Inszenierte Rhetorik
Anlässlich der Eröffnung ihrer Ausstellung in Köln hat Andrea Fraser selbst eine frühe Arbeit wieder aufgeführt, „May I Help You?“ (1991), bei der sie in der Rolle einer Galeriemitarbeiterin Phrasen und Statements der verschiedenen Akteure im Kunstbetrieb zu einem 20minütigen Monolog vor den gerahmten monochromen schwarzen Bildern von Allan McCollum verknüpfte, mit dem sie einem verblüfften Besucher die Kunst erklärte und zugleich die Grenzen des Jargons entlarvte. Im Grunde ist diese Performance – die auch weiterhin im Museum Ludwig, aber von Schauspielern aufgeführt wird – auch ein Theaterstück, mitten in der Sammlung des Museums.

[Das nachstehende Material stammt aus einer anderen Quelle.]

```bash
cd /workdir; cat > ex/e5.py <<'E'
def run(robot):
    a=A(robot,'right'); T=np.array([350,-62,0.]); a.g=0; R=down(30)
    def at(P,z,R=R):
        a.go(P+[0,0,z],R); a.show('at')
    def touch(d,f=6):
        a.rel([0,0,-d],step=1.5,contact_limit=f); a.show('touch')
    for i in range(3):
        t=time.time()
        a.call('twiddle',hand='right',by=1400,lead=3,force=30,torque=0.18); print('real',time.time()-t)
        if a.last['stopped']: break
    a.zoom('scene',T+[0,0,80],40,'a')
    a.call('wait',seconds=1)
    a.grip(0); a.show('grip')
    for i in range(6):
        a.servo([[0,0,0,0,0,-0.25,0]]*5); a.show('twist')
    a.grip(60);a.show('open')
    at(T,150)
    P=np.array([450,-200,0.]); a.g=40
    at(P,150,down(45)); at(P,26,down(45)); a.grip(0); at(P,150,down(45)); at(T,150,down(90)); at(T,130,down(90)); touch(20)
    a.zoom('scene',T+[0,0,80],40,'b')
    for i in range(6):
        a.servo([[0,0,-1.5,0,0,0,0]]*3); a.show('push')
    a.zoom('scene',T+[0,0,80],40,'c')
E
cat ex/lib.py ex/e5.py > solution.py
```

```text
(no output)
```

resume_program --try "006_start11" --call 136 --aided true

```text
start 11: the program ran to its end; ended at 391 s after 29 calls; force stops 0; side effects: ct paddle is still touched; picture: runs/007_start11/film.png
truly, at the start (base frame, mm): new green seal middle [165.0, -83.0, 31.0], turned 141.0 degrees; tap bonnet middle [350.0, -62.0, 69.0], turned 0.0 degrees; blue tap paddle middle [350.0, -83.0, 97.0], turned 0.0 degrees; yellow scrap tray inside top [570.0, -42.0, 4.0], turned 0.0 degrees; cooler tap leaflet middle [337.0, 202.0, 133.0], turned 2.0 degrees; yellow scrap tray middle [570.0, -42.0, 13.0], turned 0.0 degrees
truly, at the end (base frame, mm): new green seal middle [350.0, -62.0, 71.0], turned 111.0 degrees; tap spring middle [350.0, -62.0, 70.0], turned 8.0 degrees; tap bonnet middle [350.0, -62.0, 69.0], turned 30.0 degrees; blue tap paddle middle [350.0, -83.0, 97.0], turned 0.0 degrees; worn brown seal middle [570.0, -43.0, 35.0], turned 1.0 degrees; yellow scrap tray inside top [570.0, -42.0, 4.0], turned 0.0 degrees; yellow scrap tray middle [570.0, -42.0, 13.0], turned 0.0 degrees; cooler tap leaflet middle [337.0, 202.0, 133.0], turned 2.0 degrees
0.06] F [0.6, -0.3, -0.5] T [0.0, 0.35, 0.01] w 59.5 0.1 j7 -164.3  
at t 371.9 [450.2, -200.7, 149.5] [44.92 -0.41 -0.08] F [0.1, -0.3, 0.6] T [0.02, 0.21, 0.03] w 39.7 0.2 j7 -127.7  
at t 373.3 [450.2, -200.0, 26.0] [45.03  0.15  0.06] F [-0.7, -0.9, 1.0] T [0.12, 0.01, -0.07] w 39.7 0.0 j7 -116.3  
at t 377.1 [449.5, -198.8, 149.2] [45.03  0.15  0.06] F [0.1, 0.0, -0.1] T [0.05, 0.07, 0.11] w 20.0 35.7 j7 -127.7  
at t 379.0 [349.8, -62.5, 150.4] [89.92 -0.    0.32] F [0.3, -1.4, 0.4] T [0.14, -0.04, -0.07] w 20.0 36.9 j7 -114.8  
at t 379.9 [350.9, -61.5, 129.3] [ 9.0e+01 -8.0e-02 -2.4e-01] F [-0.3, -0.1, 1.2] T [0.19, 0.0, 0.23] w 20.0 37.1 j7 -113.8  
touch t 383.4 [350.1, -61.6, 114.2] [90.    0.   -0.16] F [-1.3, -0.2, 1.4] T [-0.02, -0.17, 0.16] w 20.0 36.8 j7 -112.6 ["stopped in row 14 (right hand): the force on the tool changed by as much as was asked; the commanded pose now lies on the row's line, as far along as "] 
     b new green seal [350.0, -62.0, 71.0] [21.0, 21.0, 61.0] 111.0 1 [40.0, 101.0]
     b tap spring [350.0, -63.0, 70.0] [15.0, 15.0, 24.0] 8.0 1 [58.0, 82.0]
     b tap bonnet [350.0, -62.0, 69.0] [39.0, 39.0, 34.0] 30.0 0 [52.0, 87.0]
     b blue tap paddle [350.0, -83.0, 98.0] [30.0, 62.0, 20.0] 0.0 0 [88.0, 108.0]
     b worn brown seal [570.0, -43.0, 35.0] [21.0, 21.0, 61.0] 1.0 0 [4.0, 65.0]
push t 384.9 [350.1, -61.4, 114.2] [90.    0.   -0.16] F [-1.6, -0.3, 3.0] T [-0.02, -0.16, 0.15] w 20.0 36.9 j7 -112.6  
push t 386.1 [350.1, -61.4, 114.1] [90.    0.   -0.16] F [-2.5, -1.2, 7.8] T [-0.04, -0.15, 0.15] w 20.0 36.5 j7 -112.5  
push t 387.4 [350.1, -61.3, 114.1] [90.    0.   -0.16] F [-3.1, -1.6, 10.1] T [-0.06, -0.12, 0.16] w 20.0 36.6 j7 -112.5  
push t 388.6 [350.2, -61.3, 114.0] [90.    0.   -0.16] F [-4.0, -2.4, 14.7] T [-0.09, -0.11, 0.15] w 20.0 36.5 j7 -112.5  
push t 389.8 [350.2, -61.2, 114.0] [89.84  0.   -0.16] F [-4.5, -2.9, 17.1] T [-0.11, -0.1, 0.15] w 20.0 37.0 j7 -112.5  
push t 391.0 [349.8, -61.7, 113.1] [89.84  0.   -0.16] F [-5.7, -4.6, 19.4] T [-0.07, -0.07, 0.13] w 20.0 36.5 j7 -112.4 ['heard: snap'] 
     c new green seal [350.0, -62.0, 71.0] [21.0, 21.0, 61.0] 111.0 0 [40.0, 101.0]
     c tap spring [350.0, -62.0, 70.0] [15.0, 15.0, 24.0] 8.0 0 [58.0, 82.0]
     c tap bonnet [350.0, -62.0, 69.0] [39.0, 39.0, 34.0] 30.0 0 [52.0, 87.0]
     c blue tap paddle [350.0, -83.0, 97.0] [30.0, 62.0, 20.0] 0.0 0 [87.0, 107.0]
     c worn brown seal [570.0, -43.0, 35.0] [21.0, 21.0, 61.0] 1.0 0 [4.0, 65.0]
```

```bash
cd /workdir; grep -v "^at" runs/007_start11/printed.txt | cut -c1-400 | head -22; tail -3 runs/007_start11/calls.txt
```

Mit 48 Jahren gilt die in New York lebende Andrea Fraser schon als herausragende Persönlichkeit für die kritische, kontextorientierte Kunst, mit dem vorrangigen Medium der Performance. Fraser selbst spricht in Vorträgen und Interviews von der Institutionskritik als Gegenstand und Arbeitsweise, mit der sie die Verflechtungen und Funktionsweisen im Kunstbetrieb freilegen will. Selbst schont sie sich dabei nicht, hat vielmehr mit Grenzüberschreitungen provoziert. Etwa indem sie während einer Rede ihre Kleider auszog, oder indem sie als Kunstwerk ein Video anfertigte, das zeigt, wie der Sammler, der das Kunstwerk für teures Geld kauft, dazu mit ihr die Nacht verbringt – das ist der Inhalt des einstündigen Videos – , wobei die Vorführung dann wiederum bestimmten Regeln unterliegt, die noch die Grenzen zwischen Privatheit und Öffentlichkeit ausloten und die Vielschichtigkeit dieser Arbeit weiter steigern.

Die Ausstellung in Köln hat übrigens einen konkreten Hintergrund: Andrea Fraser ist diesjährige Preisträgern des Wolfgang-Hahn-Preises, mit dem bevorzugt Künstler ausgezeichnet werden, die hoch arriviert sind, aber ganz eigene Positionen im Kunstgeschehen einnehmen, etwa Franz West, Pipilotti Rist, Rosemarie Trockel, Richard Artschwager oder, zuletzt, John Miller. Das Kritische, nicht so einfach zu Fassende hat bei diesem Preis, der seit 1994 vergeben wird, also eine Tradition – trotzdem: Dass jetzt mit Andrea Fraser eine Künstlerin geehrt wird, die den Kunstbetrieb so kompromisslos in Frage stellt, ist eine schöne Sache.

„Andrea Fraser – Wolfgang-Hahn-Preis“ I bis 21.Juli I Museum Ludwig, Köln I www.museum-ludwig.de

Am 21. Juni um 19 Uhr führt Andrea Fraser die Performance „Men on the Line“ auf.